The book jacket and some of the reviews refer to her incredibly devout stepmother who tries to rein Vasya in, but that's not quite accurate. I'm sure she does believe in Christianity in the form it took in Russia, but she is more motivated by the fact that she is more like Vasya than she wants to be - she also sees the household spirits, and instead of seeing them as fellow dwellers and protectors, she sees them as demons, and wanted to escape them by joining a convent before she was wed to Vasya's father.
When a fervent young priest is sent to Vasya's village as well, to get him out of the power plays in the capitol, the two focus their attentions on Vasya, as a young woman who is obviously different and perhaps dangerous. They try to get her to conform, but other members of her family are content to have her as she is. As she grows, she learns to ride from the horses whose patron creature she helps feed, even as others neglect their care, convinced by the priest that the old ways are evil and must be feared.
Outside the boundaries of the village, the sleeper stirs, and the manifestation of Death may be all that stands between Vasya's village and the fear that is fostered and the desecration after. Vasya's loved ones try to shield her from the Winter King (Death), but if anyone is to survive the battle between he and his brother, Vasya must intervene, no matter the cost.

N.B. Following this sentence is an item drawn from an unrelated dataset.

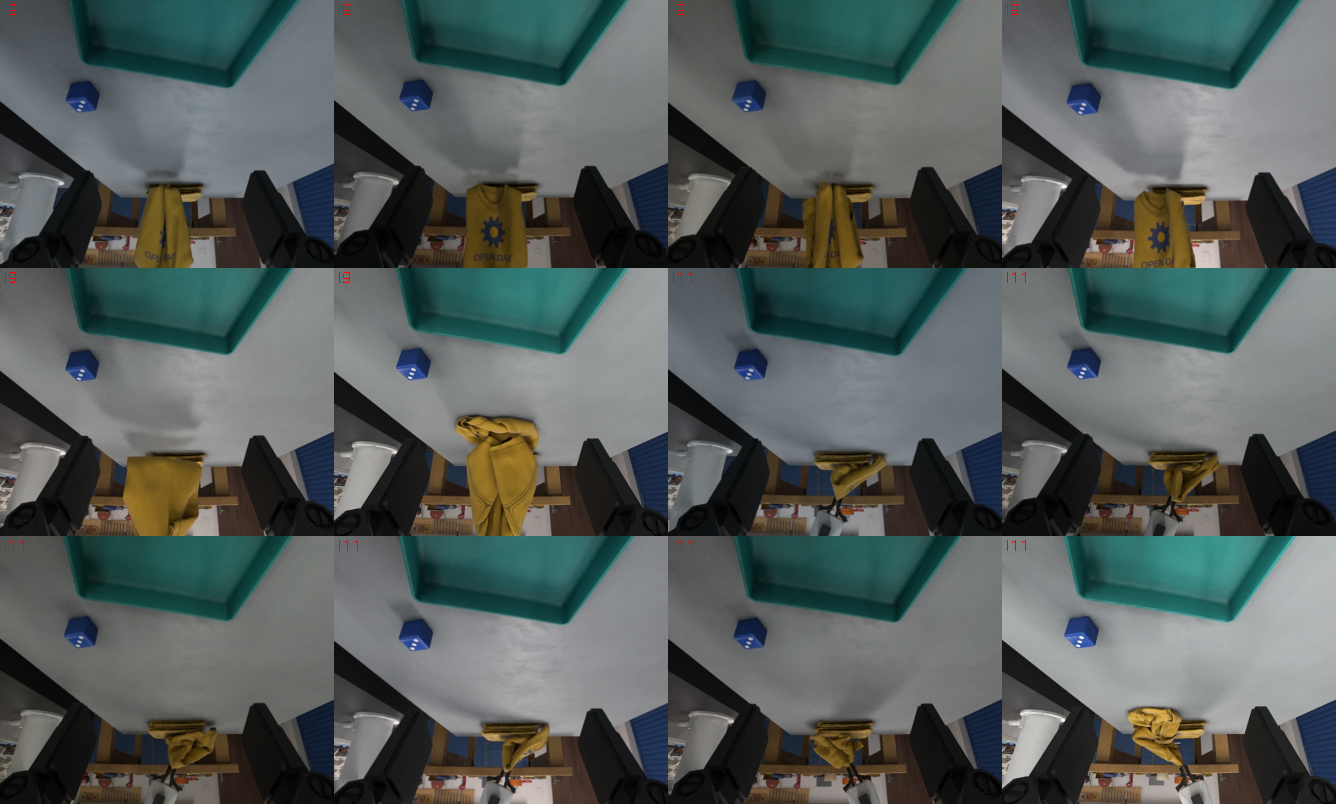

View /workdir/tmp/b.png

This is all beautifully woven together, but there are ways in which this is a fairy tale, not a story about how fairy tales can permeate a life. It's at times a little too surface. Here's an example: there was a moment in the woods, where Vasya almost freezes to death, where the Winter King tells her after she pushes herself to survive, that only cowards die in the snow. The brave survive.
Which is...kind of horseshit. You can be brave as hell, in any circumstances, and no matter how brave you are, you can too fucking die. This is something that I think Valente understands that perhaps Arden does not, or does not yet, or it was a sloppy bit that got left in. I personally bridle and will always do so when books insinuate that only those who choose to die do so. Fuck everyone who believes that.
So this got under my skin, and I could almost see the book beyond the book, the way Deathless might have recognized that sometimes death happens, sometimes it is the kinder path, sometimes intentions don't matter to the story you're in. The Bear and the Nightingale still seems to think stories are all within our control. They're not.
So yeah, this is good. It's very good. But it's not as good as the best there is in this particular little genre. And that bit hurt me. It's a sensitive spot, but trust me, neither of my parents chose to die, so I'm allowed to be hurt when people have philosophies that suggest they must have, since they are dead.
Still, that bit aside...there's a lot to like here.